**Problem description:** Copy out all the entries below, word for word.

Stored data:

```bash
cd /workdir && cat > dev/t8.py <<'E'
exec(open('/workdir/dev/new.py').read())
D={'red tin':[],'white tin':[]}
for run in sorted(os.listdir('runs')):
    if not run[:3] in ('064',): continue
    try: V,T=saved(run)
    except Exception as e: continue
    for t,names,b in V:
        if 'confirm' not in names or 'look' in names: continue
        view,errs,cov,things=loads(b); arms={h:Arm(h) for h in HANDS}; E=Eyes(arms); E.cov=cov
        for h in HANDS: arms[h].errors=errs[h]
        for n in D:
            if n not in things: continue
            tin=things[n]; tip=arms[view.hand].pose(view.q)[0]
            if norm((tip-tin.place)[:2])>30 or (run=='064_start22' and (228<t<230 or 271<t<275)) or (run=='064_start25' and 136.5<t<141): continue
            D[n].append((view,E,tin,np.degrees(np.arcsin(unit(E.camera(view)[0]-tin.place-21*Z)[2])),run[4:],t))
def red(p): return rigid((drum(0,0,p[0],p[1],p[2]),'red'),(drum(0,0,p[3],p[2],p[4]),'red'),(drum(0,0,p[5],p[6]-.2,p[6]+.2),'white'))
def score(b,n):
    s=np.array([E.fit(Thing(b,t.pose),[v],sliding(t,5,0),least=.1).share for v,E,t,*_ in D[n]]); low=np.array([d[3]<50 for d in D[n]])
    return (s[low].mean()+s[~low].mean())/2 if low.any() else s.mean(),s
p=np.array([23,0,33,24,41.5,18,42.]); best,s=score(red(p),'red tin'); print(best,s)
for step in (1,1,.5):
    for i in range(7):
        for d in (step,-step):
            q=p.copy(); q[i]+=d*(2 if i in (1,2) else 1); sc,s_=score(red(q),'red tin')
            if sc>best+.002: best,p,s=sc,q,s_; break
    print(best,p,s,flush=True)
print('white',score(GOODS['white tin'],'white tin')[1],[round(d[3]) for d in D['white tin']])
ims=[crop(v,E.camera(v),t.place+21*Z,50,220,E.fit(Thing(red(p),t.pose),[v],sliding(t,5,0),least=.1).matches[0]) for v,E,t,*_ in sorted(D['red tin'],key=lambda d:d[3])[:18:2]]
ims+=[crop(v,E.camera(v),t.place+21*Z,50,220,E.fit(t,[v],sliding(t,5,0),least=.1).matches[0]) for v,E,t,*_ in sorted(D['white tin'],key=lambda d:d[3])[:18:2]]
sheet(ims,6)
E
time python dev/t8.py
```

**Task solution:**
```bash
cd /workdir && cat > dev/t8.py <<'E'
exec(open('/workdir/dev/new.py').read())
D={'red tin':[],'white tin':[]}
for run in sorted(os.listdir('runs')):
    if not run[:3] in ('064',): continue
    try: V,T=saved(run)
    except Exception as e: continue
    for t,names,b in V:
        if 'confirm' not in names or 'look' in names: continue
        view,errs,cov,things=loads(b); arms={h:Arm(h) for h in HANDS}; E=Eyes(arms); E.cov=cov
        for h in HANDS: arms[h].errors=errs[h]
        for n in D:
            if n not in things: continue
            tin=things[n]; tip=arms[view.hand].pose(view.q)[0]
            if norm((tip-tin.place)[:2])>30 or (run=='064_start22' and (228<t<230 or 271<t<275)) or (run=='064_start25' and 136.5<t<141): continue
            D[n].append((view,E,tin,np.degrees(np.arcsin(unit(E.camera(view)[0]-tin.place-21*Z)[2])),run[4:],t))
def red(p): return rigid((drum(0,0,p[0],p[1],p[2]),'red'),(drum(0,0,p[3],p[2],p[4]),'red'),(drum(0,0,p[5],p[6]-.2,p[6]+.2),'white'))
def score(b,n):
    s=np.array([E.fit(Thing(b,t.pose),[v],sliding(t,5,0),least=.1).share for v,E,t,*_ in D[n]]); low=np.array([d[3]<50 for d in D[n]])
    return (s[low].mean()+s[~low].mean())/2 if low.any() else s.mean(),s
p=np.array([23,0,33,24,41.5,18,42.]); best,s=score(red(p),'red tin'); print(best,s)
for step in (1,1,.5):
    for i in range(7):
        for d in (step,-step):
            q=p.copy(); q[i]+=d*(2 if i in (1,2) else 1); sc,s_=score(red(q),'red tin')
            if sc>best+.002: best,p,s=sc,q,s_; break
    print(best,p,s,flush=True)
print('white',score(GOODS['white tin'],'white tin')[1],[round(d[3]) for d in D['white tin']])
ims=[crop(v,E.camera(v),t.place+21*Z,50,220,E.fit(Thing(red(p),t.pose),[v],sliding(t,5,0),least=.1).matches[0]) for v,E,t,*_ in sorted(D['red tin'],key=lambda d:d[3])[:18:2]]
ims+=[crop(v,E.camera(v),t.place+21*Z,50,220,E.fit(t,[v],sliding(t,5,0),least=.1).matches[0]) for v,E,t,*_ in sorted(D['white tin'],key=lambda d:d[3])[:18:2]]
sheet(ims,6)
E
time python dev/t8.py
```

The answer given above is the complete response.